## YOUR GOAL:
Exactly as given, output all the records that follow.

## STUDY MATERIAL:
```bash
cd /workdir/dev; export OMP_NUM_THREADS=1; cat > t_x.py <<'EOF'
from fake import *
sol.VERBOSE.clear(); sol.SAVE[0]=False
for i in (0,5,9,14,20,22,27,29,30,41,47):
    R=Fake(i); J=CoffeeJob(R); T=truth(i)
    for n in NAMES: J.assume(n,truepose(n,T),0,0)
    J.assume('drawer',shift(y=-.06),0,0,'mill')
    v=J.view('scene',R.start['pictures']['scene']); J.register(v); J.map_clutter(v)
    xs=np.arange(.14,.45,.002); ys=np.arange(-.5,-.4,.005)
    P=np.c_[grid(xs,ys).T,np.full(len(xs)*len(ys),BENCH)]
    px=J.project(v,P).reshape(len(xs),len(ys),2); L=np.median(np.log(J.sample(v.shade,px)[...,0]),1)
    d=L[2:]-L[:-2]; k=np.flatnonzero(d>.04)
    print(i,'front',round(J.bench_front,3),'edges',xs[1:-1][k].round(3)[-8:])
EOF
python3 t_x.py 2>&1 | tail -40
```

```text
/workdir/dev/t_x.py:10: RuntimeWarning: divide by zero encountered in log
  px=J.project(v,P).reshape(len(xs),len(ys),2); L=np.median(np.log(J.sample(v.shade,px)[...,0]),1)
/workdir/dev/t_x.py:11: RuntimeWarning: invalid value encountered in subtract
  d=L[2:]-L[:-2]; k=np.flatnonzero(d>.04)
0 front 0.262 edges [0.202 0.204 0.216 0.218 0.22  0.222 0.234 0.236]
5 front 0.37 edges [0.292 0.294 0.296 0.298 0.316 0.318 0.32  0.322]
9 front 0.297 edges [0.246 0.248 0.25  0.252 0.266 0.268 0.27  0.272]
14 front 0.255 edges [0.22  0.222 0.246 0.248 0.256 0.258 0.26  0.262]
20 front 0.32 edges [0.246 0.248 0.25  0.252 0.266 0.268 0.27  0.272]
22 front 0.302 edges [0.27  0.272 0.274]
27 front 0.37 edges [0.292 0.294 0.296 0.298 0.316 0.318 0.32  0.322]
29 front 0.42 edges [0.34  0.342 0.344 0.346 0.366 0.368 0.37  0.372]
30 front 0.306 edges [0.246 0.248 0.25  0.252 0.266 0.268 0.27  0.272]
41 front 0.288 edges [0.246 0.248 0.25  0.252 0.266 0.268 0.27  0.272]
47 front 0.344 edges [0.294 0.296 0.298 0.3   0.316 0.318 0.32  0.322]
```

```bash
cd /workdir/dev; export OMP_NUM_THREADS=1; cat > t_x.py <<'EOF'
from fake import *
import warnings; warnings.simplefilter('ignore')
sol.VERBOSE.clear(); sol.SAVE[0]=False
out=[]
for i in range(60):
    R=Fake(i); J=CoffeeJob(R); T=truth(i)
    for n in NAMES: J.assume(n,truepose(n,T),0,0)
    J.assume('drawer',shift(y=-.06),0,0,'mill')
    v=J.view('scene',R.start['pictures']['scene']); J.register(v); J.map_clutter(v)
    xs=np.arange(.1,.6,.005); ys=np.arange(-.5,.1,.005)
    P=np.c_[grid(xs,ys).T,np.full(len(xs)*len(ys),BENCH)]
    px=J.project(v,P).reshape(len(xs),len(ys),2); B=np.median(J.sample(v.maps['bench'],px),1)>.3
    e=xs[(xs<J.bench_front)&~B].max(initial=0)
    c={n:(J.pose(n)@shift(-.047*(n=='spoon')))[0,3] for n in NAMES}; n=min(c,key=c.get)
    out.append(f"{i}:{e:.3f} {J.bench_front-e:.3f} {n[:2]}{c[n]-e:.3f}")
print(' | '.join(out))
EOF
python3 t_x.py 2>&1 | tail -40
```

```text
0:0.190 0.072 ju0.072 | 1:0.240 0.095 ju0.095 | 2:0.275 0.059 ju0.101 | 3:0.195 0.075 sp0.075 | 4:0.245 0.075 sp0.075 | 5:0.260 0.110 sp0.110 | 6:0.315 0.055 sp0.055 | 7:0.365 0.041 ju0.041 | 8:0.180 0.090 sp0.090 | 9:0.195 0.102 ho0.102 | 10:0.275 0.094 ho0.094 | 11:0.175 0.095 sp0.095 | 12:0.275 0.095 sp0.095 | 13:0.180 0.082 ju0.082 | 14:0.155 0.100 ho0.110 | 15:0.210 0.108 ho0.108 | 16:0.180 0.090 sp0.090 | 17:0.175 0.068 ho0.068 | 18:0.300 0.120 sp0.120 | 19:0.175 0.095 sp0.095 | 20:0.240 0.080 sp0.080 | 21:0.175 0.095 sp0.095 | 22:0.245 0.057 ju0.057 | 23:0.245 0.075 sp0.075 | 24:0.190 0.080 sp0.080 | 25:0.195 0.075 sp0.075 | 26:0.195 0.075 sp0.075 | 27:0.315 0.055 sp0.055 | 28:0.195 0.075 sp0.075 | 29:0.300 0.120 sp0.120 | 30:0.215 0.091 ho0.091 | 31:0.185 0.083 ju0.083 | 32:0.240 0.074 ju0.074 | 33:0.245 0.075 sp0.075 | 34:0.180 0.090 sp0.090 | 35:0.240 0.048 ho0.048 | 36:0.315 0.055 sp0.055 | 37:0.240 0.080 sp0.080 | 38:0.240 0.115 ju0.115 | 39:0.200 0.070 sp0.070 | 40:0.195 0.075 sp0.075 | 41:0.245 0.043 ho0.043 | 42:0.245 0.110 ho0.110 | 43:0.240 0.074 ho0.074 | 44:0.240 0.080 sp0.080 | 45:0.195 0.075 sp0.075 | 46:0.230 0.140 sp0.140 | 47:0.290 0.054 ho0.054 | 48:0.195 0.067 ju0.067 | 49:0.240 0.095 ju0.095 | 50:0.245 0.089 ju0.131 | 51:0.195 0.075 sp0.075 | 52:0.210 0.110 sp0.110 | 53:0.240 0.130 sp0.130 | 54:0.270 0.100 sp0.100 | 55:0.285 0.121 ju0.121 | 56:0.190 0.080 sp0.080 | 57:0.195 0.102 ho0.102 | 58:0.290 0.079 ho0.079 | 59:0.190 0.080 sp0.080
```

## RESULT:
```bash
cd /workdir/dev; export OMP_NUM_THREADS=1; cat > t_x.py <<'EOF'
from fake import *
sol.VERBOSE.clear(); sol.SAVE[0]=False
for i in (0,5,9,14,20,22,27,29,30,41,47):
    R=Fake(i); J=CoffeeJob(R); T=truth(i)
    for n in NAMES: J.assume(n,truepose(n,T),0,0)
    J.assume('drawer',shift(y=-.06),0,0,'mill')
    v=J.view('scene',R.start['pictures']['scene']); J.register(v); J.map_clutter(v)
    xs=np.arange(.14,.45,.002); ys=np.arange(-.5,-.4,.005)
    P=np.c_[grid(xs,ys).T,np.full(len(xs)*len(ys),BENCH)]
    px=J.project(v,P).reshape(len(xs),len(ys),2); L=np.median(np.log(J.sample(v.shade,px)[...,0]),1)
    d=L[2:]-L[:-2]; k=np.flatnonzero(d>.04)
    print(i,'front',round(J.bench_front,3),'edges',xs[1:-1][k].round(3)[-8:])
EOF
python3 t_x.py 2>&1 | tail -40
```

```text
/workdir/dev/t_x.py:10: RuntimeWarning: divide by zero encountered in log
  px=J.project(v,P).reshape(len(xs),len(ys),2); L=np.median(np.log(J.sample(v.shade,px)[...,0]),1)
/workdir/dev/t_x.py:11: RuntimeWarning: invalid value encountered in subtract
  d=L[2:]-L[:-2]; k=np.flatnonzero(d>.04)
0 front 0.262 edges [0.202 0.204 0.216 0.218 0.22  0.222 0.234 0.236]
5 front 0.37 edges [0.292 0.294 0.296 0.298 0.316 0.318 0.32  0.322]
9 front 0.297 edges [0.246 0.248 0.25  0.252 0.266 0.268 0.27  0.272]
14 front 0.255 edges [0.22  0.222 0.246 0.248 0.256 0.258 0.26  0.262]
20 front 0.32 edges [0.246 0.248 0.25  0.252 0.266 0.268 0.27  0.272]
22 front 0.302 edges [0.27  0.272 0.274]
27 front 0.37 edges [0.292 0.294 0.296 0.298 0.316 0.318 0.32  0.322]
29 front 0.42 edges [0.34  0.342 0.344 0.346 0.366 0.368 0.37  0.372]
30 front 0.306 edges [0.246 0.248 0.25  0.252 0.266 0.268 0.27  0.272]
41 front 0.288 edges [0.246 0.248 0.25  0.252 0.266 0.268 0.27  0.272]
47 front 0.344 edges [0.294 0.296 0.298 0.3   0.316 0.318 0.32  0.322]
```

```bash
cd /workdir/dev; export OMP_NUM_THREADS=1; cat > t_x.py <<'EOF'
from fake import *
import warnings; warnings.simplefilter('ignore')
sol.VERBOSE.clear(); sol.SAVE[0]=False
out=[]
for i in range(60):
    R=Fake(i); J=CoffeeJob(R); T=truth(i)
    for n in NAMES: J.assume(n,truepose(n,T),0,0)
    J.assume('drawer',shift(y=-.06),0,0,'mill')
    v=J.view('scene',R.start['pictures']['scene']); J.register(v); J.map_clutter(v)
    xs=np.arange(.1,.6,.005); ys=np.arange(-.5,.1,.005)
    P=np.c_[grid(xs,ys).T,np.full(len(xs)*len(ys),BENCH)]
    px=J.project(v,P).reshape(len(xs),len(ys),2); B=np.median(J.sample(v.maps['bench'],px),1)>.3
    e=xs[(xs<J.bench_front)&~B].max(initial=0)
    c={n:(J.pose(n)@shift(-.047*(n=='spoon')))[0,3] for n in NAMES}; n=min(c,key=c.get)
    out.append(f"{i}:{e:.3f} {J.bench_front-e:.3f} {n[:2]}{c[n]-e:.3f}")
print(' | '.join(out))
EOF
python3 t_x.py 2>&1 | tail -40
```

```text
0:0.190 0.072 ju0.072 | 1:0.240 0.095 ju0.095 | 2:0.275 0.059 ju0.101 | 3:0.195 0.075 sp0.075 | 4:0.245 0.075 sp0.075 | 5:0.260 0.110 sp0.110 | 6:0.315 0.055 sp0.055 | 7:0.365 0.041 ju0.041 | 8:0.180 0.090 sp0.090 | 9:0.195 0.102 ho0.102 | 10:0.275 0.094 ho0.094 | 11:0.175 0.095 sp0.095 | 12:0.275 0.095 sp0.095 | 13:0.180 0.082 ju0.082 | 14:0.155 0.100 ho0.110 | 15:0.210 0.108 ho0.108 | 16:0.180 0.090 sp0.090 | 17:0.175 0.068 ho0.068 | 18:0.300 0.120 sp0.120 | 19:0.175 0.095 sp0.095 | 20:0.240 0.080 sp0.080 | 21:0.175 0.095 sp0.095 | 22:0.245 0.057 ju0.057 | 23:0.245 0.075 sp0.075 | 24:0.190 0.080 sp0.080 | 25:0.195 0.075 sp0.075 | 26:0.195 0.075 sp0.075 | 27:0.315 0.055 sp0.055 | 28:0.195 0.075 sp0.075 | 29:0.300 0.120 sp0.120 | 30:0.215 0.091 ho0.091 | 31:0.185 0.083 ju0.083 | 32:0.240 0.074 ju0.074 | 33:0.245 0.075 sp0.075 | 34:0.180 0.090 sp0.090 | 35:0.240 0.048 ho0.048 | 36:0.315 0.055 sp0.055 | 37:0.240 0.080 sp0.080 | 38:0.240 0.115 ju0.115 | 39:0.200 0.070 sp0.070 | 40:0.195 0.075 sp0.075 | 41:0.245 0.043 ho0.043 | 42:0.245 0.110 ho0.110 | 43:0.240 0.074 ho0.074 | 44:0.240 0.080 sp0.080 | 45:0.195 0.075 sp0.075 | 46:0.230 0.140 sp0.140 | 47:0.290 0.054 ho0.054 | 48:0.195 0.067 ju0.067 | 49:0.240 0.095 ju0.095 | 50:0.245 0.089 ju0.131 | 51:0.195 0.075 sp0.075 | 52:0.210 0.110 sp0.110 | 53:0.240 0.130 sp0.130 | 54:0.270 0.100 sp0.100 | 55:0.285 0.121 ju0.121 | 56:0.190 0.080 sp0.080 | 57:0.195 0.102 ho0.102 | 58:0.290 0.079 ho0.079 | 59:0.190 0.080 sp0.080
```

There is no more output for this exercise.